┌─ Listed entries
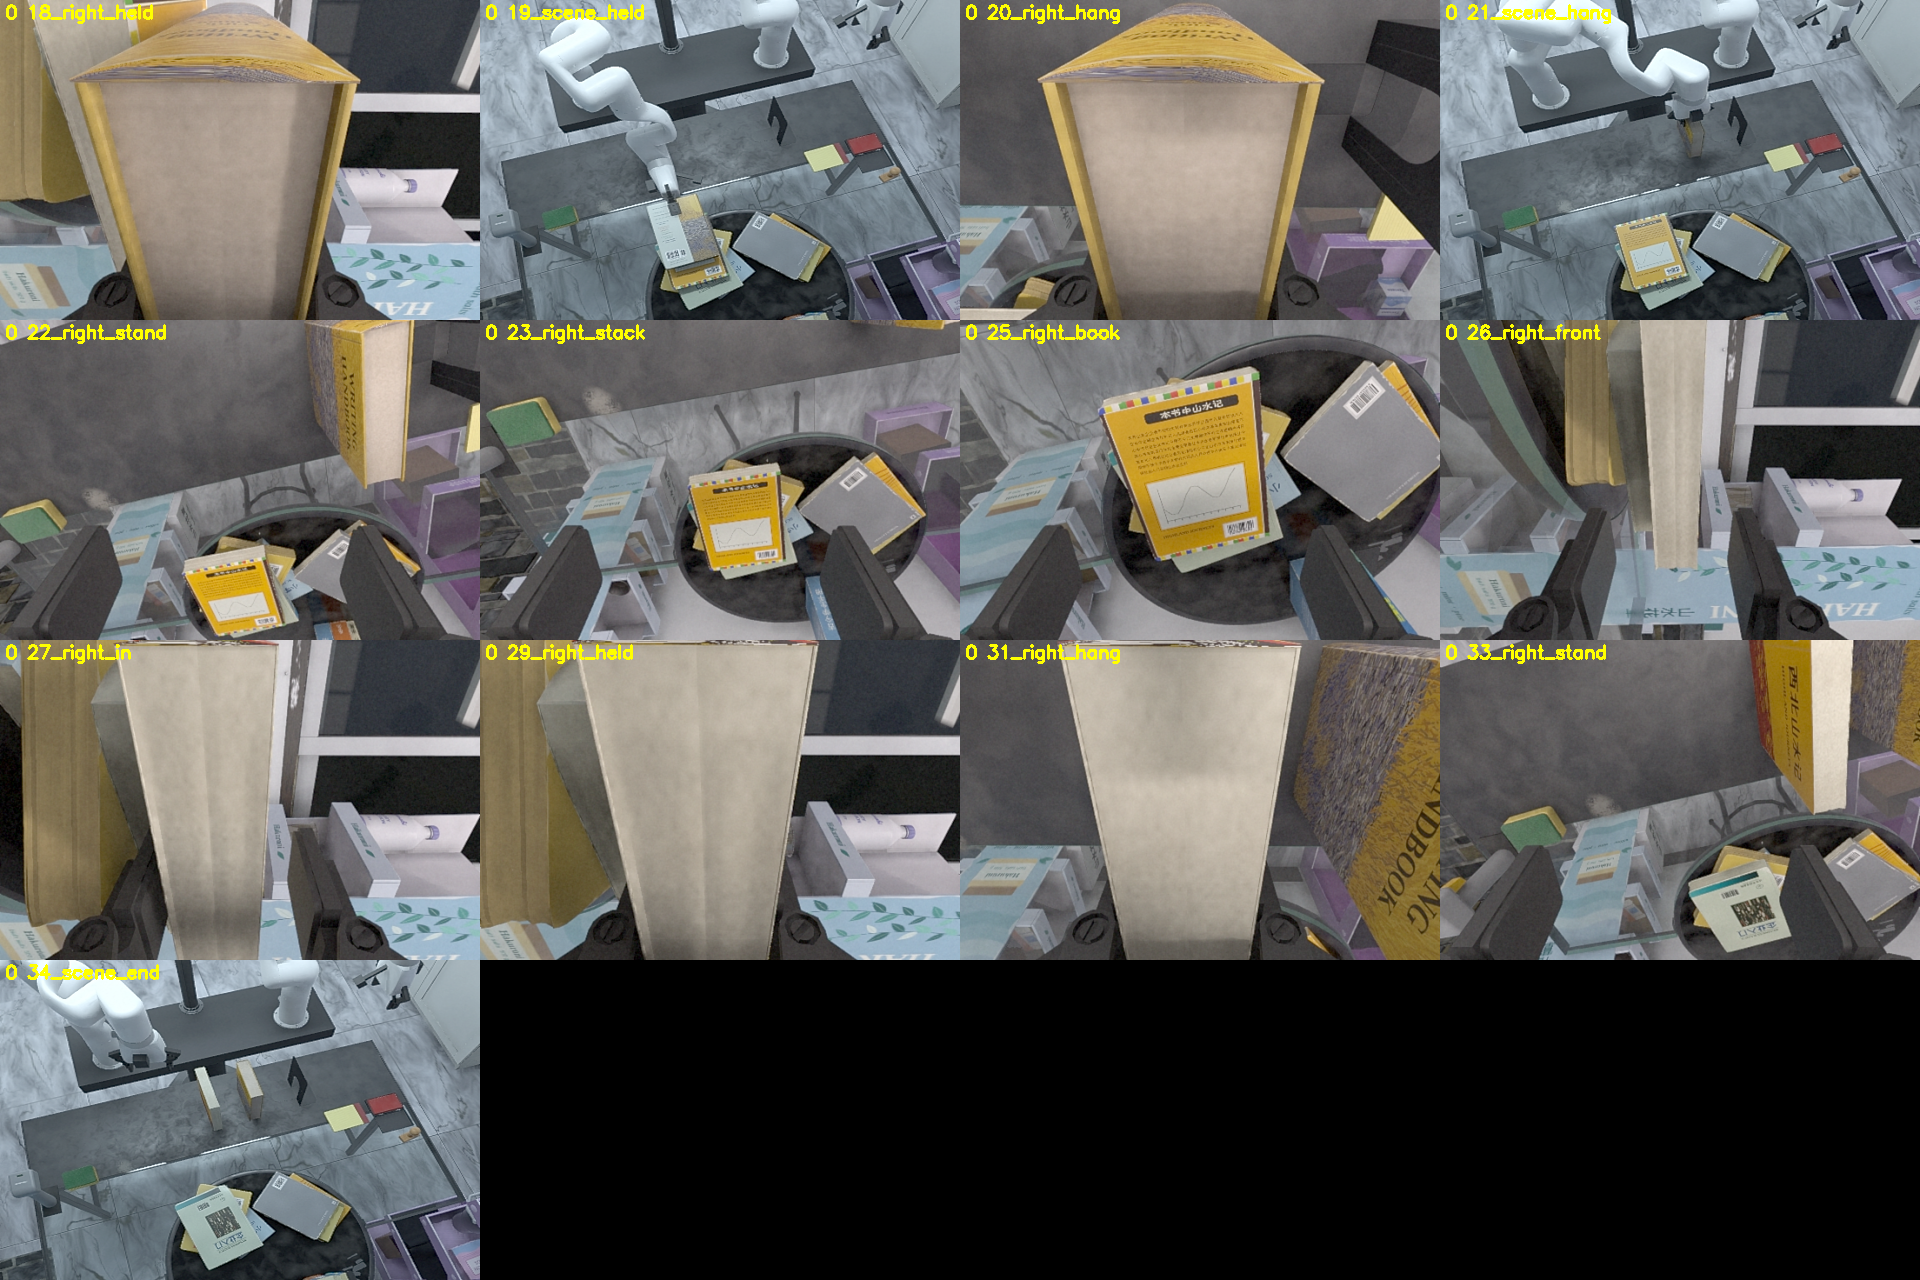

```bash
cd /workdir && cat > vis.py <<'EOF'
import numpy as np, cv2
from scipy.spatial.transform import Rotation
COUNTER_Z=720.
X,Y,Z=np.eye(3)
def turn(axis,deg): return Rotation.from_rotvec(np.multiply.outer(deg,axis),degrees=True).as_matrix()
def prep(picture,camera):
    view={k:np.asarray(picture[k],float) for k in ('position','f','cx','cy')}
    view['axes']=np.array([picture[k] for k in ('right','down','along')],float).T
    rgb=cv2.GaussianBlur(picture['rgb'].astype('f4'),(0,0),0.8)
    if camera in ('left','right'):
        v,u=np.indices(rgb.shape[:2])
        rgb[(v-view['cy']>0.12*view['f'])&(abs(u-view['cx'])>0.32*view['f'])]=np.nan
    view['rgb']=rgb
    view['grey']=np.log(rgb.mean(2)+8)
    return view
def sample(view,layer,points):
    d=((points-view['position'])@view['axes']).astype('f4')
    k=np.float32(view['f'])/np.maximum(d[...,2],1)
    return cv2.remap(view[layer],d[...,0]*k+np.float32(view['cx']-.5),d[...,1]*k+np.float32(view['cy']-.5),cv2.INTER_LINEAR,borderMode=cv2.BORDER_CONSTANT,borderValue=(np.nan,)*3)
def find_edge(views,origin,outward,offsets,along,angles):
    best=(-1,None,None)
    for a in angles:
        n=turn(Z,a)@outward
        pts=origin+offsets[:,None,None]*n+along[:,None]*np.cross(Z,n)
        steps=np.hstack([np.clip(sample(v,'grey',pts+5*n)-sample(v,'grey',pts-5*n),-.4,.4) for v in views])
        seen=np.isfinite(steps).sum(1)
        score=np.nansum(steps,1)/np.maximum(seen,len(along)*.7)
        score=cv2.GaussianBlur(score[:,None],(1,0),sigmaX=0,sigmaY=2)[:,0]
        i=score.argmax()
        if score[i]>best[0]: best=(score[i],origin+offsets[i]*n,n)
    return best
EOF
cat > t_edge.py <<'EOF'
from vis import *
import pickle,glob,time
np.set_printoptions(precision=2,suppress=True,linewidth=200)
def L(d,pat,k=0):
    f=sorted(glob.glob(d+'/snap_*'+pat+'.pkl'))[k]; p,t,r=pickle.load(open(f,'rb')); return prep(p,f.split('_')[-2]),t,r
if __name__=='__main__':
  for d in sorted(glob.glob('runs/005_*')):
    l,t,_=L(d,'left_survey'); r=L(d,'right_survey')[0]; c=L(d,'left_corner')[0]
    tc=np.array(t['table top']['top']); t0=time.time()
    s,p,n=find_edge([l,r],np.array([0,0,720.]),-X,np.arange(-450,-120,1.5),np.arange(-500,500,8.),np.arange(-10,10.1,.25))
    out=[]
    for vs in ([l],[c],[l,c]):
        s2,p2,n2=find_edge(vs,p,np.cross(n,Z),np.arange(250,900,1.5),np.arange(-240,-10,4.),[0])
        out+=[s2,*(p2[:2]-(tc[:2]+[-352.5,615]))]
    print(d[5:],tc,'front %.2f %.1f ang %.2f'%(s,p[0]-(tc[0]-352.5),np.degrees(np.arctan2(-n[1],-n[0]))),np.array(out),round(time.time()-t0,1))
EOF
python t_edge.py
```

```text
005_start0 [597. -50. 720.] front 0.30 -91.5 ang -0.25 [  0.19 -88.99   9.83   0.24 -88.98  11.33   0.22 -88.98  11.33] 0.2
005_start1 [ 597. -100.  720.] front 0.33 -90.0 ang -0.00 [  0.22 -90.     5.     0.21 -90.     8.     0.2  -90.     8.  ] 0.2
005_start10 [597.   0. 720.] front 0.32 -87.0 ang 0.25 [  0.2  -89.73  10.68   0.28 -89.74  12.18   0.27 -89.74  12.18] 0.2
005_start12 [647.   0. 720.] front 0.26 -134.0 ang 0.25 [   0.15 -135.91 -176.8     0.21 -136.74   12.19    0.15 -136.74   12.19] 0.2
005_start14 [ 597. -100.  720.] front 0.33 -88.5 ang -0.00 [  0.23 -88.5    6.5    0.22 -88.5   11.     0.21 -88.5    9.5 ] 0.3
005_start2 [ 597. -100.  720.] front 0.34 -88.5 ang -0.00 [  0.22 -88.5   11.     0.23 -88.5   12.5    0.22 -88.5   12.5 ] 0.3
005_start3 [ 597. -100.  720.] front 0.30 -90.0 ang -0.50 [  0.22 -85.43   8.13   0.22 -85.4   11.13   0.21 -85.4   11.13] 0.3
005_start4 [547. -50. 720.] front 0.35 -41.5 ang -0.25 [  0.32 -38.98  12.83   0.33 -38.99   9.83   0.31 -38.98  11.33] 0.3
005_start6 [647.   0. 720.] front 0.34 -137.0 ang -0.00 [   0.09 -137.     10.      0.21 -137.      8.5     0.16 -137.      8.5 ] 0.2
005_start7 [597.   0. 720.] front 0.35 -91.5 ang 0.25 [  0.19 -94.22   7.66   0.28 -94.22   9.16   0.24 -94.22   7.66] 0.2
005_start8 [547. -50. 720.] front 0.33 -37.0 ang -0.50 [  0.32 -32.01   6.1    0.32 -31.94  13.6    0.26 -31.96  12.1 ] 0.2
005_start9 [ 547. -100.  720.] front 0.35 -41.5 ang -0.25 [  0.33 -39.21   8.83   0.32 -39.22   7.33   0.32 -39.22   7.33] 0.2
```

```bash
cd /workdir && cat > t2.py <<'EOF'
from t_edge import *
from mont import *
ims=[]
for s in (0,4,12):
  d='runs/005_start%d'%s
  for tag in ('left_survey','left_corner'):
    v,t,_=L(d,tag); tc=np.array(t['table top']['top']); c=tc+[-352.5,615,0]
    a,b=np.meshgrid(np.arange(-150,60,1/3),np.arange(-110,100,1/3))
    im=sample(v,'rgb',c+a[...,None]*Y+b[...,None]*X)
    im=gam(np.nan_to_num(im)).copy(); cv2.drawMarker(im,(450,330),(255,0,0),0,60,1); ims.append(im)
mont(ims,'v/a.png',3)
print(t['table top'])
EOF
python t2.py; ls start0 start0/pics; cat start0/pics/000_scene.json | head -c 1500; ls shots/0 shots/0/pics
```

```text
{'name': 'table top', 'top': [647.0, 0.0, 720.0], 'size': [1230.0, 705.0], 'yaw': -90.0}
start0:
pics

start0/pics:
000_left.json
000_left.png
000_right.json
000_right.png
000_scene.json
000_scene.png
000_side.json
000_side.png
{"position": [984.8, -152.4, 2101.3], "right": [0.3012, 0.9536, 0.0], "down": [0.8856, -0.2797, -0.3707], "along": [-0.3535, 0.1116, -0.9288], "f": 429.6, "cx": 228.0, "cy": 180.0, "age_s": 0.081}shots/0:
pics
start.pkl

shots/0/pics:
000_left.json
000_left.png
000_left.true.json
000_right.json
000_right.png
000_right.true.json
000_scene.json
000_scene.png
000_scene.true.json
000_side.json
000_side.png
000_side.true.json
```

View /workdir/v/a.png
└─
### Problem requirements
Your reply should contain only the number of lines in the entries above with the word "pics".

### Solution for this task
5